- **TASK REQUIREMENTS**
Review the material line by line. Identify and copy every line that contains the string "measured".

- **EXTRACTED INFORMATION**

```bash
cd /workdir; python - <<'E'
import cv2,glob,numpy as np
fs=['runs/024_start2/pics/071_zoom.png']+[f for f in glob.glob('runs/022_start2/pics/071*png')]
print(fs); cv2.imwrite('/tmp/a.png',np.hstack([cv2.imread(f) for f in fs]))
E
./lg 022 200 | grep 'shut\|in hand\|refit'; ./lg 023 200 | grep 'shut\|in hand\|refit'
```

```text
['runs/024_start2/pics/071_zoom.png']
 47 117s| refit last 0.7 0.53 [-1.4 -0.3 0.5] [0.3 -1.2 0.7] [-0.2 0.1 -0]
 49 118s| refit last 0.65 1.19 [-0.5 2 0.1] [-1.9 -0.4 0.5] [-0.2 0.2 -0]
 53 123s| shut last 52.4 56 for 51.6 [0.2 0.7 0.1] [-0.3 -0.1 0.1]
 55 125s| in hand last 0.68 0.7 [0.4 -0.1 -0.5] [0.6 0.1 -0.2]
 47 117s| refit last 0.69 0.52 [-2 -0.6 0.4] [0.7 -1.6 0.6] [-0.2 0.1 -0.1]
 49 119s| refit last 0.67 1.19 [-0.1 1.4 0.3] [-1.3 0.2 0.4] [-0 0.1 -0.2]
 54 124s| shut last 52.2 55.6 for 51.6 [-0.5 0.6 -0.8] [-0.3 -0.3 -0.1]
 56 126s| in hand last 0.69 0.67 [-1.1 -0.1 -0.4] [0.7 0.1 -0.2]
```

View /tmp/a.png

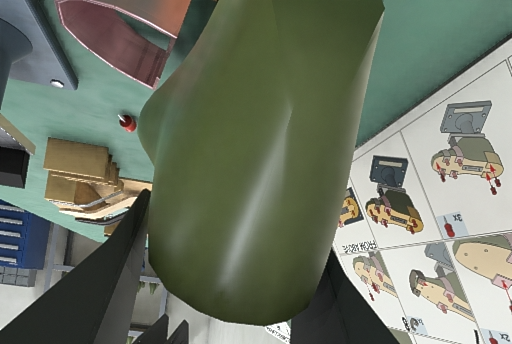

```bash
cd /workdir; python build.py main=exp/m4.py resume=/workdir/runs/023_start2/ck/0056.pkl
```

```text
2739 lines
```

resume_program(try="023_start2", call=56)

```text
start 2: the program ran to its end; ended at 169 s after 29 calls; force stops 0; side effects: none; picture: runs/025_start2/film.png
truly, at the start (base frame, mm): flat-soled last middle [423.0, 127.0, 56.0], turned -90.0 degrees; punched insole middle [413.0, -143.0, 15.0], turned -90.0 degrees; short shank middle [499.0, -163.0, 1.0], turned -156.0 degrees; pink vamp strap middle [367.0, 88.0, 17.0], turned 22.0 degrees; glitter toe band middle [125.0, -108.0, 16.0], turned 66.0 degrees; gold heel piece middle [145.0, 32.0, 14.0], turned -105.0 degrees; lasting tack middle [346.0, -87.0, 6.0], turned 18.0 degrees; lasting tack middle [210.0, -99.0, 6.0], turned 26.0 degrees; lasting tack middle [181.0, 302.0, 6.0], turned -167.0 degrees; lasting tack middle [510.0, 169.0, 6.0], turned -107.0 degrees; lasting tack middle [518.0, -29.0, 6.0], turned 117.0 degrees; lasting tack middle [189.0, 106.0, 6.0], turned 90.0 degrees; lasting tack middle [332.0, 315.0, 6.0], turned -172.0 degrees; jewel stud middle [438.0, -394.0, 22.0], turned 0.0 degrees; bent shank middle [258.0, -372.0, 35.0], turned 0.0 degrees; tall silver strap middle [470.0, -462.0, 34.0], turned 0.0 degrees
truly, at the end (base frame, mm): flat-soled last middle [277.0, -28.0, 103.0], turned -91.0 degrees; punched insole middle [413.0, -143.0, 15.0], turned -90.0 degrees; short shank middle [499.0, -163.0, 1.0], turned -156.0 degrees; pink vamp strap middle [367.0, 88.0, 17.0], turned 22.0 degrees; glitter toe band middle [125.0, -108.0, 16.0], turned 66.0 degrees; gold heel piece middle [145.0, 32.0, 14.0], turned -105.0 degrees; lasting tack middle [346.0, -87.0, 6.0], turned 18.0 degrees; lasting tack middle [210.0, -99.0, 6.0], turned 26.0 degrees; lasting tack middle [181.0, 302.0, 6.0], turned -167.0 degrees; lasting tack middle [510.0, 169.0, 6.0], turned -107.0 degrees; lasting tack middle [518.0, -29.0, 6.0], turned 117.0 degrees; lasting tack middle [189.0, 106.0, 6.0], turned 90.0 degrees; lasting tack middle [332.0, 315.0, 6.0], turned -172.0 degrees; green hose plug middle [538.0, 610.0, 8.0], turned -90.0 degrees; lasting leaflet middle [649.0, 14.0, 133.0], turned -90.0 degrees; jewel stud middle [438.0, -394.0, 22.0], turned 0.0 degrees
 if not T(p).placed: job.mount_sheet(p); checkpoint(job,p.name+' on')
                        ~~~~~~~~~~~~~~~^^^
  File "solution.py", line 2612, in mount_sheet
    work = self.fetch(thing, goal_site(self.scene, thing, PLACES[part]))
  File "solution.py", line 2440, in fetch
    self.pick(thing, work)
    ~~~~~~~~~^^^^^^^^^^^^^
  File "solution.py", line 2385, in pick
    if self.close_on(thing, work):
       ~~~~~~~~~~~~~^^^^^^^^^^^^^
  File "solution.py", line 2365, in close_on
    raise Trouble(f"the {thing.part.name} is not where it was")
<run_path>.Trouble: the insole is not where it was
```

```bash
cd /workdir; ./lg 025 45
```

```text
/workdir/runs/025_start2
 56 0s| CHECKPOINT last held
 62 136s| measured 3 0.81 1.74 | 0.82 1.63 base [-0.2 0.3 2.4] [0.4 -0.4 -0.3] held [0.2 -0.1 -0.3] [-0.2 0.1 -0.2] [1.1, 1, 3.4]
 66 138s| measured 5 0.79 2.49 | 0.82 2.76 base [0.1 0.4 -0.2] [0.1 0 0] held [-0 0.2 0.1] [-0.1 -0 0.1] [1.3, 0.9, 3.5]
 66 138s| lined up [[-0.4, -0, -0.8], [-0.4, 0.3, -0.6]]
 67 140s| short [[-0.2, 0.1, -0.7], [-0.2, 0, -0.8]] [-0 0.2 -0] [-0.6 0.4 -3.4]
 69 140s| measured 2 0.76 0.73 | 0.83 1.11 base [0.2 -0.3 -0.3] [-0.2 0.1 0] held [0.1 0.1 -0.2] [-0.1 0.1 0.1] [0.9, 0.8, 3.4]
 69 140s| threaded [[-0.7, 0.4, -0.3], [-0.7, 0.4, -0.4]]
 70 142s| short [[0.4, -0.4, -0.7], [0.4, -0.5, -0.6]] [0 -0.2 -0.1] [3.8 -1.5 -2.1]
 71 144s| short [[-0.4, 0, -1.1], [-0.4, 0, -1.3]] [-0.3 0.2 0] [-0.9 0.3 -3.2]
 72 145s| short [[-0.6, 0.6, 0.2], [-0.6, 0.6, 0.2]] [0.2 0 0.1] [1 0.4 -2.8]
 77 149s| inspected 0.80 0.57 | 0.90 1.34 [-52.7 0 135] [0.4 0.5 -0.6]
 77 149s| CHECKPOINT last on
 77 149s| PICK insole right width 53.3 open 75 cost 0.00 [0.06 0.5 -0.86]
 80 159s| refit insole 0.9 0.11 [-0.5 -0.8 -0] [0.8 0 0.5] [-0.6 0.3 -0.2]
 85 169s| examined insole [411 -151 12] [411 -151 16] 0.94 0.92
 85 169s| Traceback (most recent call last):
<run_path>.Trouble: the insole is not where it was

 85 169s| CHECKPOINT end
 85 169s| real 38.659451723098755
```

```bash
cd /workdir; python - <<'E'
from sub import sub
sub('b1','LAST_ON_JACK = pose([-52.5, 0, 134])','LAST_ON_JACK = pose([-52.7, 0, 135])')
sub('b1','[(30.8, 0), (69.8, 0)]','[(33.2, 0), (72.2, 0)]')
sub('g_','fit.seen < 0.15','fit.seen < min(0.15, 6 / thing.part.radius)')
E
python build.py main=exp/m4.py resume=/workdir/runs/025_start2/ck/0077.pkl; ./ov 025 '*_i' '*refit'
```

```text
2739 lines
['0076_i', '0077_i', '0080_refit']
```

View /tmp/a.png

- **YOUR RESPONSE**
 62 136s| measured 3 0.81 1.74 | 0.82 1.63 base [-0.2 0.3 2.4] [0.4 -0.4 -0.3] held [0.2 -0.1 -0.3] [-0.2 0.1 -0.2] [1.1, 1, 3.4]
 66 138s| measured 5 0.79 2.49 | 0.82 2.76 base [0.1 0.4 -0.2] [0.1 0 0] held [-0 0.2 0.1] [-0.1 -0 0.1] [1.3, 0.9, 3.5]
 69 140s| measured 2 0.76 0.73 | 0.83 1.11 base [0.2 -0.3 -0.3] [-0.2 0.1 0] held [0.1 0.1 -0.2] [-0.1 0.1 0.1] [0.9, 0.8, 3.4]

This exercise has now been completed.